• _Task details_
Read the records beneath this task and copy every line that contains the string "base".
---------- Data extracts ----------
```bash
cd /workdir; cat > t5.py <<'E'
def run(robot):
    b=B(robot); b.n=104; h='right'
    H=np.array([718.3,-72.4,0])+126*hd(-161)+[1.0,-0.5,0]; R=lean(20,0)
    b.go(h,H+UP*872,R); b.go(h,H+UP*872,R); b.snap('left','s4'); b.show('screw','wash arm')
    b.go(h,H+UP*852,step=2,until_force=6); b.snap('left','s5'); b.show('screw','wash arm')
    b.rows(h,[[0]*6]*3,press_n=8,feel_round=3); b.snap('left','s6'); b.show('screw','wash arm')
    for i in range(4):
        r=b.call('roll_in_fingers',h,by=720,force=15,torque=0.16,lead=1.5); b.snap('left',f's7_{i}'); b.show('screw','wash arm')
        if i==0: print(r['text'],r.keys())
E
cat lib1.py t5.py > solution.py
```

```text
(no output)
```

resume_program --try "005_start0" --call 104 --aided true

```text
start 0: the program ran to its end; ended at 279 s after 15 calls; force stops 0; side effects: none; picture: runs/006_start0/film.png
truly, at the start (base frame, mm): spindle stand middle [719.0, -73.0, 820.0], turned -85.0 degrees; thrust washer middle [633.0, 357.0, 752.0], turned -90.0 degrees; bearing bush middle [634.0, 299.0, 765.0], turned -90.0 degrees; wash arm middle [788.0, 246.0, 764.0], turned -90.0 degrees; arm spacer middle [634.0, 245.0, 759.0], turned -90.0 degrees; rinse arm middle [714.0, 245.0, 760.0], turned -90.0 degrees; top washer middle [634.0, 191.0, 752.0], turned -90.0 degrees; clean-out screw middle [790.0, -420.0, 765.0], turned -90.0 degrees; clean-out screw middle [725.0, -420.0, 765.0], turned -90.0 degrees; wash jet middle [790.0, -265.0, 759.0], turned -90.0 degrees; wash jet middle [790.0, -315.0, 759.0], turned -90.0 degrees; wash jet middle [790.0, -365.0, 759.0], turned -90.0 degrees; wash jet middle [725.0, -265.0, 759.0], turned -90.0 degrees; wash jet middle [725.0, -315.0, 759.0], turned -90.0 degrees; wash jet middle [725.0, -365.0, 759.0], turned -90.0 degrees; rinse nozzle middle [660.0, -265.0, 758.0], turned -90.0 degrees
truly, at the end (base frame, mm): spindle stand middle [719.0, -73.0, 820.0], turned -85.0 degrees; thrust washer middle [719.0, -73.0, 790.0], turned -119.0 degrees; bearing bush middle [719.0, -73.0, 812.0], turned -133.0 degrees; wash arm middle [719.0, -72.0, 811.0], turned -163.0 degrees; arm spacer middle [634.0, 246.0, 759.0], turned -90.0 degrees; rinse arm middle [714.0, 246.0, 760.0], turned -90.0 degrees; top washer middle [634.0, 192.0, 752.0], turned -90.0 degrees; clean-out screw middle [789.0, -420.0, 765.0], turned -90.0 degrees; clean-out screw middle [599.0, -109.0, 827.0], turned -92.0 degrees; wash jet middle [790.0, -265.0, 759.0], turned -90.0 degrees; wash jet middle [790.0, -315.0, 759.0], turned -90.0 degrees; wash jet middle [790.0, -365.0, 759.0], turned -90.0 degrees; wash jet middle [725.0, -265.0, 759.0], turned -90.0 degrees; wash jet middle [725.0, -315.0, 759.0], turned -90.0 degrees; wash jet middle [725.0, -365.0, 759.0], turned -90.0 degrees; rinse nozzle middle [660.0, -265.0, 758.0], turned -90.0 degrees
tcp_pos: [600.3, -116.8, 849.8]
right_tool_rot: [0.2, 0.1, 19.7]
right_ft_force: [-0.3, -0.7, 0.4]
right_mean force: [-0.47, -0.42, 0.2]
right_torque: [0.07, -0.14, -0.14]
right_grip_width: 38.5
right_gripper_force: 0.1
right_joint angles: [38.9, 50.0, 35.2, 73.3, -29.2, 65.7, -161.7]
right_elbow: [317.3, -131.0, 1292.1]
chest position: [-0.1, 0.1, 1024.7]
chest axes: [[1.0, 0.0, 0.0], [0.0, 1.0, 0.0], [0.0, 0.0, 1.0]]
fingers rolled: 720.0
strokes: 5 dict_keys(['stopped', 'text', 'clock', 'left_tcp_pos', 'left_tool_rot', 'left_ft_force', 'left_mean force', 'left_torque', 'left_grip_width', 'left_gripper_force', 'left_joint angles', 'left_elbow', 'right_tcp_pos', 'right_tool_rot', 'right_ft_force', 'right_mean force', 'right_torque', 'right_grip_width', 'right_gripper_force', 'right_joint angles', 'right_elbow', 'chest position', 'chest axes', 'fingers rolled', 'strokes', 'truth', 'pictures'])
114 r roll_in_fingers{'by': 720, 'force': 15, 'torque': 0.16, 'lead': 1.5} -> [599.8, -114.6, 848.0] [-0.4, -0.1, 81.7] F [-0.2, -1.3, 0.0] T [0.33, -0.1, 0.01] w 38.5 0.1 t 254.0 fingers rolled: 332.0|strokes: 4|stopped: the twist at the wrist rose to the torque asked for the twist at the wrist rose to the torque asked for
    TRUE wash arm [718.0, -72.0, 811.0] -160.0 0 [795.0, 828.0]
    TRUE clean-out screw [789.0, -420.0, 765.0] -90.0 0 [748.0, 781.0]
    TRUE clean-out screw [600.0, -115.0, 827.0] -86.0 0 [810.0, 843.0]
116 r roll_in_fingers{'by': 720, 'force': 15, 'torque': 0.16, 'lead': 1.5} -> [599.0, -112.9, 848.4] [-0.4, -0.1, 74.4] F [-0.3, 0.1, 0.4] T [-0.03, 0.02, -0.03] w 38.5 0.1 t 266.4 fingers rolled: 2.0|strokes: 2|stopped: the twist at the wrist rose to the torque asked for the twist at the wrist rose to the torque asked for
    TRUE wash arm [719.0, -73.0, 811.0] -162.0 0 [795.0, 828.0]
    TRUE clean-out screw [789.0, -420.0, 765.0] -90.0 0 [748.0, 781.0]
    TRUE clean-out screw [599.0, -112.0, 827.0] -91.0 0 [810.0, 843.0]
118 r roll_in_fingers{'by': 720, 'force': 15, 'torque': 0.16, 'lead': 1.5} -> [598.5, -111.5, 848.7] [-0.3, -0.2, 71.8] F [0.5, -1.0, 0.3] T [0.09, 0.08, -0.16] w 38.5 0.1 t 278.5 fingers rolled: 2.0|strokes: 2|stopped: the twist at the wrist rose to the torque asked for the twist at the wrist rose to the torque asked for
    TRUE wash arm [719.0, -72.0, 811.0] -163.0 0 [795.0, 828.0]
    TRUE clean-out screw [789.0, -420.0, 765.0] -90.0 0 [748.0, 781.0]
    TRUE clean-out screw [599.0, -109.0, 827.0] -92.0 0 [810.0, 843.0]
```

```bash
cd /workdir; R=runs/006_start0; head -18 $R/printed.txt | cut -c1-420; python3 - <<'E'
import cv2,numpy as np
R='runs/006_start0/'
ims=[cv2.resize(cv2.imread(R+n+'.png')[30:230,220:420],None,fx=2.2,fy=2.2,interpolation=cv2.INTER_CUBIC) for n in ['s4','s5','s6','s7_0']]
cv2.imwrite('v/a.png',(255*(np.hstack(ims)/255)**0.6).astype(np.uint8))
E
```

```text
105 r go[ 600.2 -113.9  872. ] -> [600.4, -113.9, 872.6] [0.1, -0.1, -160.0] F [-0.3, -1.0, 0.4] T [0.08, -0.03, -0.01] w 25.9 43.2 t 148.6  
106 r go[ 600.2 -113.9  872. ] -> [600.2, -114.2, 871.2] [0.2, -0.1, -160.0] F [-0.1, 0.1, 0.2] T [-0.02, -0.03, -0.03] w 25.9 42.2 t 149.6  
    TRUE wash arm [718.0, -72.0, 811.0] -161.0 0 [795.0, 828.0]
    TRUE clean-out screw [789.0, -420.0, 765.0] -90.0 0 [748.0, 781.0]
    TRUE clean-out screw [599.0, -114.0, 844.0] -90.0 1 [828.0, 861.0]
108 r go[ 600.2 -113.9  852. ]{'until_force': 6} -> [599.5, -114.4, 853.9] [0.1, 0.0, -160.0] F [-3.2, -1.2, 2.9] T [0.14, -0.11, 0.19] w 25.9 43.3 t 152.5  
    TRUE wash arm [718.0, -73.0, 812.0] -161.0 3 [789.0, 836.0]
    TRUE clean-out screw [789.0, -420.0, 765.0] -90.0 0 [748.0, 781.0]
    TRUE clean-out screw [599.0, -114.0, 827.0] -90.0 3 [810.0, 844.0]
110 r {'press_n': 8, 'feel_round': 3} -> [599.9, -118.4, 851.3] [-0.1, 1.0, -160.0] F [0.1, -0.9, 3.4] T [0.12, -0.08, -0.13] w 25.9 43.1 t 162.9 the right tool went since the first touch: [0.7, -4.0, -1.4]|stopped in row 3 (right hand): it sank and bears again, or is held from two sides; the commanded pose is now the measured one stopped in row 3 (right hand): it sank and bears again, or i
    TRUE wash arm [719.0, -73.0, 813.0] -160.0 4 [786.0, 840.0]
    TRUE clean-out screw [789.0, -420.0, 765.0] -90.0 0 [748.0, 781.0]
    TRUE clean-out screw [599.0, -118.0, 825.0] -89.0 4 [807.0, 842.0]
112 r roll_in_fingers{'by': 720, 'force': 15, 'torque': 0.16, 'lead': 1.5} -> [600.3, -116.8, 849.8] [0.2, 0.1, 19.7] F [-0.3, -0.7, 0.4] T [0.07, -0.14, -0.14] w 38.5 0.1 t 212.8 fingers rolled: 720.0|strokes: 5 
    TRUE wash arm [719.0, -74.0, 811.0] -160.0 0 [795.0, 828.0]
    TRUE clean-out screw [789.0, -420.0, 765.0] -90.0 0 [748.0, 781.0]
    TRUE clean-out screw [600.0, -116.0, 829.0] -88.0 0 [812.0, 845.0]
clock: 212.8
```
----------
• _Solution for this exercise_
truly, at the start (base frame, mm): spindle stand middle [719.0, -73.0, 820.0], turned -85.0 degrees; thrust washer middle [633.0, 357.0, 752.0], turned -90.0 degrees; bearing bush middle [634.0, 299.0, 765.0], turned -90.0 degrees; wash arm middle [788.0, 246.0, 764.0], turned -90.0 degrees; arm spacer middle [634.0, 245.0, 759.0], turned -90.0 degrees; rinse arm middle [714.0, 245.0, 760.0], turned -90.0 degrees; top washer middle [634.0, 191.0, 752.0], turned -90.0 degrees; clean-out screw middle [790.0, -420.0, 765.0], turned -90.0 degrees; clean-out screw middle [725.0, -420.0, 765.0], turned -90.0 degrees; wash jet middle [790.0, -265.0, 759.0], turned -90.0 degrees; wash jet middle [790.0, -315.0, 759.0], turned -90.0 degrees; wash jet middle [790.0, -365.0, 759.0], turned -90.0 degrees; wash jet middle [725.0, -265.0, 759.0], turned -90.0 degrees; wash jet middle [725.0, -315.0, 759.0], turned -90.0 degrees; wash jet middle [725.0, -365.0, 759.0], turned -90.0 degrees; rinse nozzle middle [660.0, -265.0, 758.0], turned -90.0 degrees
truly, at the end (base frame, mm): spindle stand middle [719.0, -73.0, 820.0], turned -85.0 degrees; thrust washer middle [719.0, -73.0, 790.0], turned -119.0 degrees; bearing bush middle [719.0, -73.0, 812.0], turned -133.0 degrees; wash arm middle [719.0, -72.0, 811.0], turned -163.0 degrees; arm spacer middle [634.0, 246.0, 759.0], turned -90.0 degrees; rinse arm middle [714.0, 246.0, 760.0], turned -90.0 degrees; top washer middle [634.0, 192.0, 752.0], turned -90.0 degrees; clean-out screw middle [789.0, -420.0, 765.0], turned -90.0 degrees; clean-out screw middle [599.0, -109.0, 827.0], turned -92.0 degrees; wash jet middle [790.0, -265.0, 759.0], turned -90.0 degrees; wash jet middle [790.0, -315.0, 759.0], turned -90.0 degrees; wash jet middle [790.0, -365.0, 759.0], turned -90.0 degrees; wash jet middle [725.0, -265.0, 759.0], turned -90.0 degrees; wash jet middle [725.0, -315.0, 759.0], turned -90.0 degrees; wash jet middle [725.0, -365.0, 759.0], turned -90.0 degrees; rinse nozzle middle [660.0, -265.0, 758.0], turned -90.0 degrees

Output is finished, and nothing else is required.